Druva is acquiring cloud storage management company CloudRanger, which focuses on backup and disaster recovery for AWS.

According to recent Gartner research, spending on public cloud services will increase by almost 23 percent, to $186.9 billion this year. Cloud solutions like Amazon Web Services have spawned an entire industry for companies that want to help manage the workflow. This is key both for companies in the hybrid zone and those looking to migrate all essential resources to the cloud.

Recognizing this scenario, Druva is acquiring cloud storage management company CloudRanger, which specializes in backup and disaster recovery solutions specifically for AWS. According to Druva, the acquisition will improve the Druva Cloud Platform's data protection and data management coverage.

The Ireland-based company is betting that adding support for AWS will increase the Druva Cloud Platform's appeal to the enterprise market. According to Dave Packer, Druva vice president of product and alliance marketing, CloudRanger will be able to simplify management and slim down costs of enterprise workloads run in AWS.

According to Packer, only 51 percent of organizations back up their mission-critical data every night. He says that companies often have difficulty in meeting the recommended threshold of daily backup due to a number of different factors.

“A large portion of it is due to the volume of data, its distribution across the organization (different sites), and the ability for the infrastructure [network, storage, compute] and older backup systems to keep pace,” said Packer. “Most deployed older systems use a classical GFS backup model and have a lot of overhead when creating synthetics. Due to these dynamics, often companies cannot stay within the backup windows and therefore are forced to compromise and undertake different measures to address the recovery/continuity gap to try to stay within reasonable service levels.“

Whether moving data to the cloud completely or taking a hybrid approach, there is a considerable amount of complexity to deal with.

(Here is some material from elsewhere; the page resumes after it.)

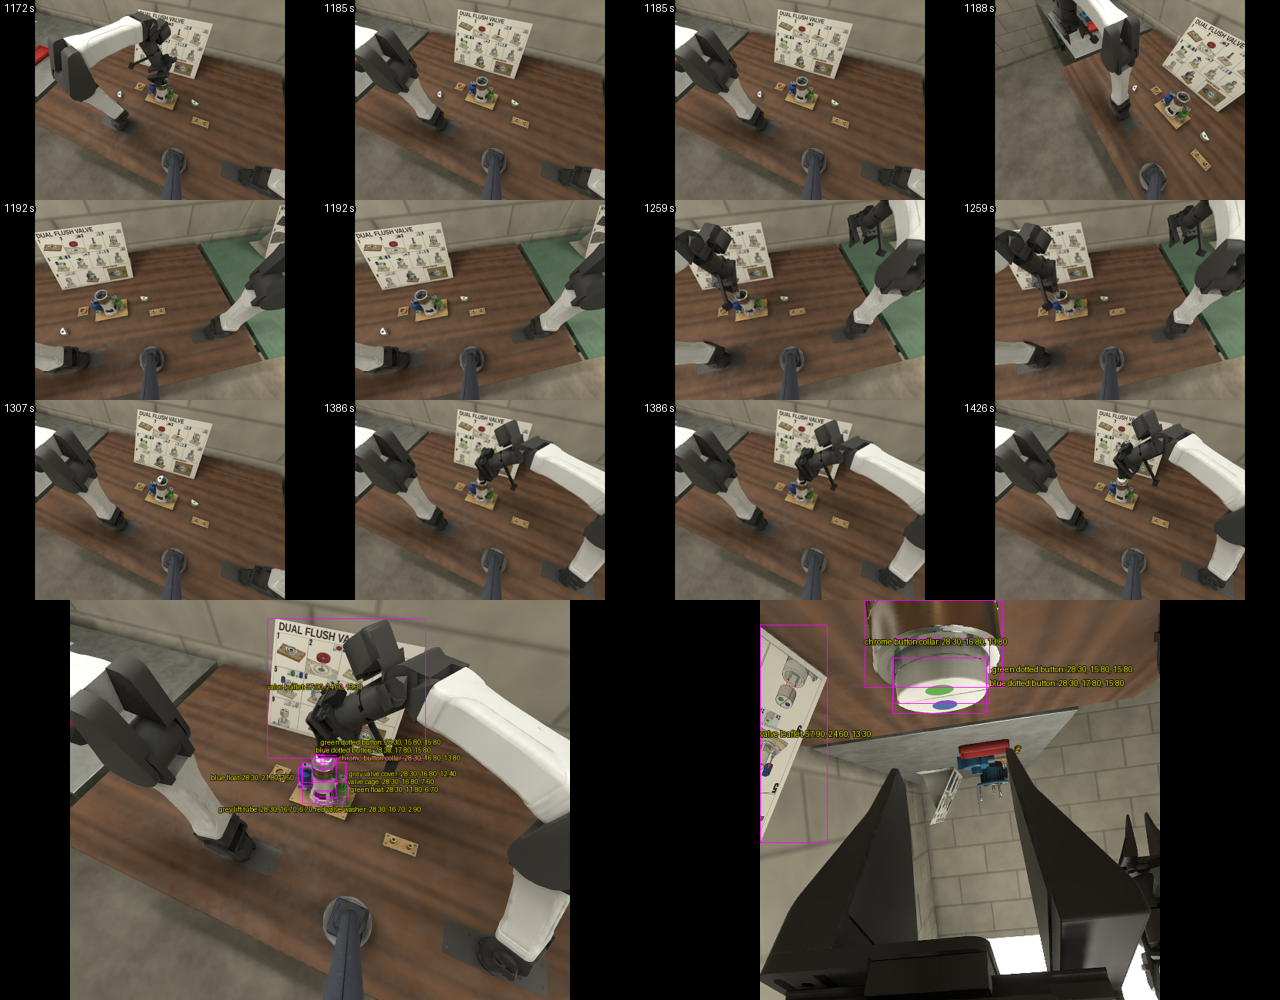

“The complexity comes from the distribution of where the data is stored in the cloud and an inability to access systems/infrastructure in the same way organizations would do on-premises,” said Packer. “Trying to use on-premises systems to manage, or backup, the cloud is somewhat futile; organizations are migrating to the cloud to move away from that model to begin with. And, since tape isn’t a cloud-option, organizations need to be more diligent on having visibility into what is there, how its lifecycle is managed, and ensure proper use of cloud storage-tiers — this is only further complicated by multiple account and region usage.”

Packer is arguing that many organizations don’t have the tools or features like a unified control plane to manage such scenarios. Druva is angling to meet this head on with the CloudRanger acquisition.